Submitted to: Communications in Soil Science and Plant Analysis
Publication Type: Peer Reviewed Journal
Publication Acceptance Date: 10/1/1997
Publication Date: N/A
Citation: Interpretive Summary: Methods of managing crop residues affect soil conditions in many ways. In this study, we examined the effects of tillage and residue management on soil nitrate content, N content of plant tissues, and yields of dryland grain sorghum grown on Pullman clay loam at Bushland, Texas. Treatments were conventional (sweep) tillage plus furrow diking (FD), conventional tillage (CT), no-tillage with wheat residues maintained on the surface (NT+), and no-tillage with the residues removed (NT-). The FD and NT+ treatment plots had more plant available soil water than other treatment plots during most of the growing season. The differences were greatest at flowering and at harvest. At the half-bloom stage, soil nitrate was greater with FD than with other treatments at the 30- to 60-cm depth. At the 0- to 7.5-cm depth, nitrate differences due to FD, CT, and NT+ treatments were not significant. The N content of sorghum leaves, stover, and grain was greater with FD than with other treatments. Plant available soil water content, soil nitrate content, sorghum leaf N content, and grain and stover yields were affected by the tillage and residue management practices. Soil water use was greatest at the 0- to 1.2-m depth, but some water use also occurred at the 1.2- to 1.8-m depth. In the semiarid environment of the southern Great Plains, the FD and NT+ treatments were more suitable than the CT and NT- treatments for dryland grain sorghum production in a wheat-sorghum-fallow cropping systems for which all crop are grown on unfertilized fields.

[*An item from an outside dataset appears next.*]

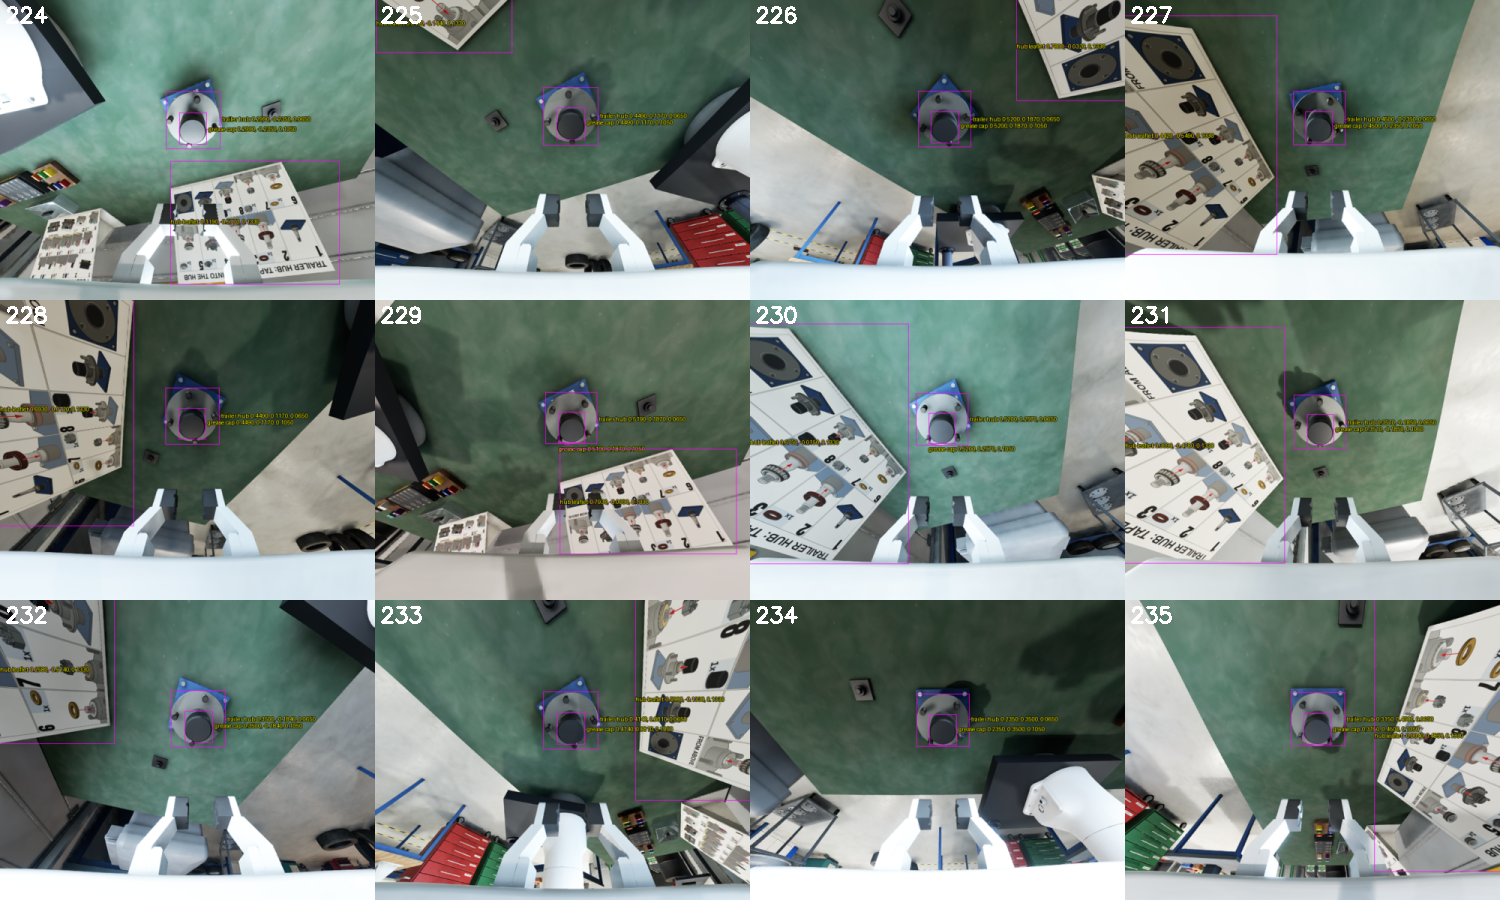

Technical Abstract: Crop residue management influences the soil physical, chemical, and biological environment. Our objective was to examine tillage and residue management effects on soil nitrate, N in plant tissue, and yields of rainfed grain sorghum [Sorghum bicolor (L.) Moench]. Field experiments conducted on Pullman clay loam (fine, mixed, thermic Torrertic Paleustoll) included conventional tillage plus furrow diking (FD), conventional tillag (CT), no-tillage with wheat (Triticum aestivum) residue maintained on the plots (NT+) and no-tillage with residue removed (NT-). Soil water was monitored throughout the growing season. Furrow diking and NT+ treatments had greater available soil water during most of the growing season with the greatest differences at flowering and at harvest. Furrow diking resulted in greater (P < 0.05) soil NO3-N at the 30- to 60-cm depth at half bloom. No significant differences for soil NO3-N were observed at the 0- to 7.5-cm mdepth in FD, CT, and NT+ plots. Concentrations of N in leaf, stover, and grain were greater in plants with FD than with other treatments. Available soil water, soil NO3-N, sorghum leaf composition, and grain and stover yields were noticeably responsive to tillage and wheat residue management. Available soil water was more depleted in the 0- to 1.2-m depth than at greater depths but the data also indicated that grain sorghum removed water from 1.2- to 1.8-m depths. In the semi-arid environment of the U.S. southern Great Plains either the FD or the NT+ treatments was most suitable for grain sorghum production in a wheat-sorghum-fallow (WSF) system where all the crops are grown on unfertilized fields.